Our current lifestyle-aka as the American Dream-can only be obtained by about 600,000,000 people world wide; at which point, the planet is overloaded. Even though the rest of the 5.4 billion live inside of a smaller footprint, the whole burden on the planet is too great. Of course the American lifestyle is hugely wasteful and a good purging is in order for a major rebuilding along safe consumption levels.
The time to rebuild was forty years ago. We could leave a better world for our grandchildren if we wanted to change--the G8 types will only continue to stumble on piecemeal remedies that patch holes in the roof of our global home, while the foundation sinks into the ditch.
Corporations do what's profitable. Profits ultimately come from sales revenue. A portion of every dollar you and I spend feeds their bottom line. Stop feeding them. Stop driving. Stop eating animal products. Consume little. Show who's boss. Seize the day.
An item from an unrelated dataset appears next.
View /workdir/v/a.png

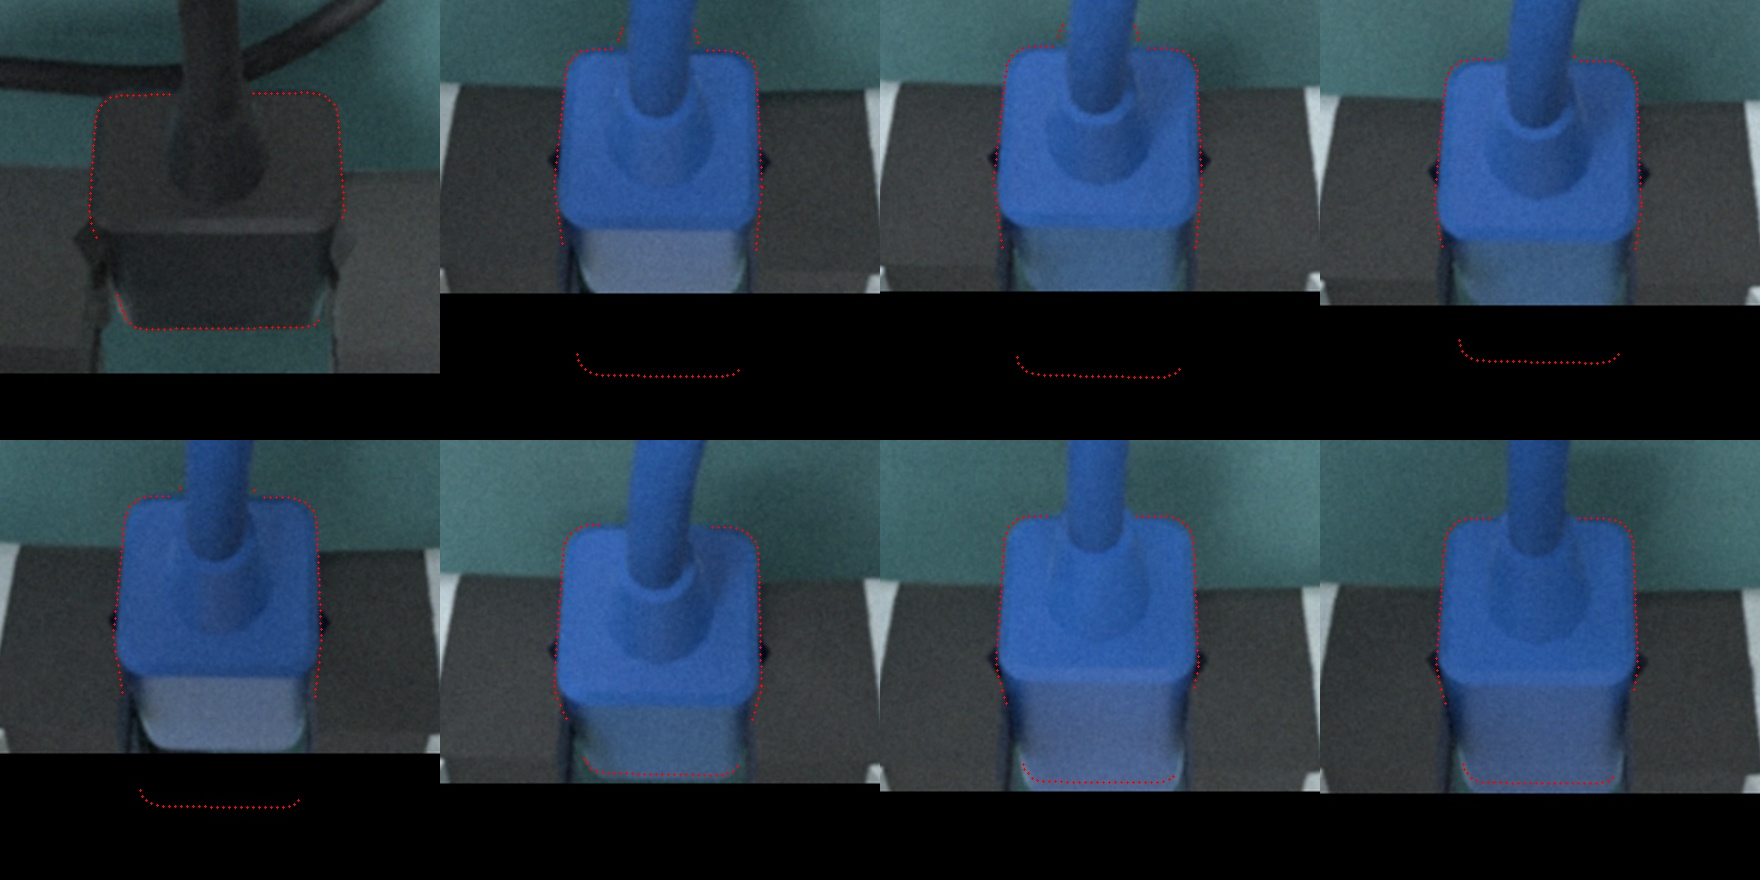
Sound impossible? What would happen if driving stopped, if diets were plant-based? For a time, paychecks would be affected. Kids wouldn't get to school. Fewer calories would feel less normal. But they're taking us for fools. Lemmings. And we've willingly paid them to hurt us and the planet.
Stop driving. The power is ours.
Kitaj- yes, the elite have a bolt hole.
Why do you think they are building the Iceland 'Seed Repository'?
And on the subject of the G8 being out of touch with the common man, I had a look at the menu for the 18+ course menu meal they enjoyed while discussing world hunger and the role bio-fuels played in raising food prices.
The only thing missing was the legendary 'fattened Irish babies'.
"G8 failures seem to fall into two categories: first, promise to do too little, and then renege on commitments made; second, promote harmful policies and projects."
That says it all.
To answer your question Kitaj, the behaviour of our elite leaders is the extension of corporate influence on what is supposed to be a government of the common people. Instead our so-called elected leaders are only permitted to enter the political arena if they have the blessing of several mega-corporations and their subservient media. If a politician does not practice corporate fealty full-time, they're simply marginalized or ignored to the extent that they become unelectable. As for the political puppets we're stuck with, meetings like the G8 are simply forums in which they can promote corporate agendas.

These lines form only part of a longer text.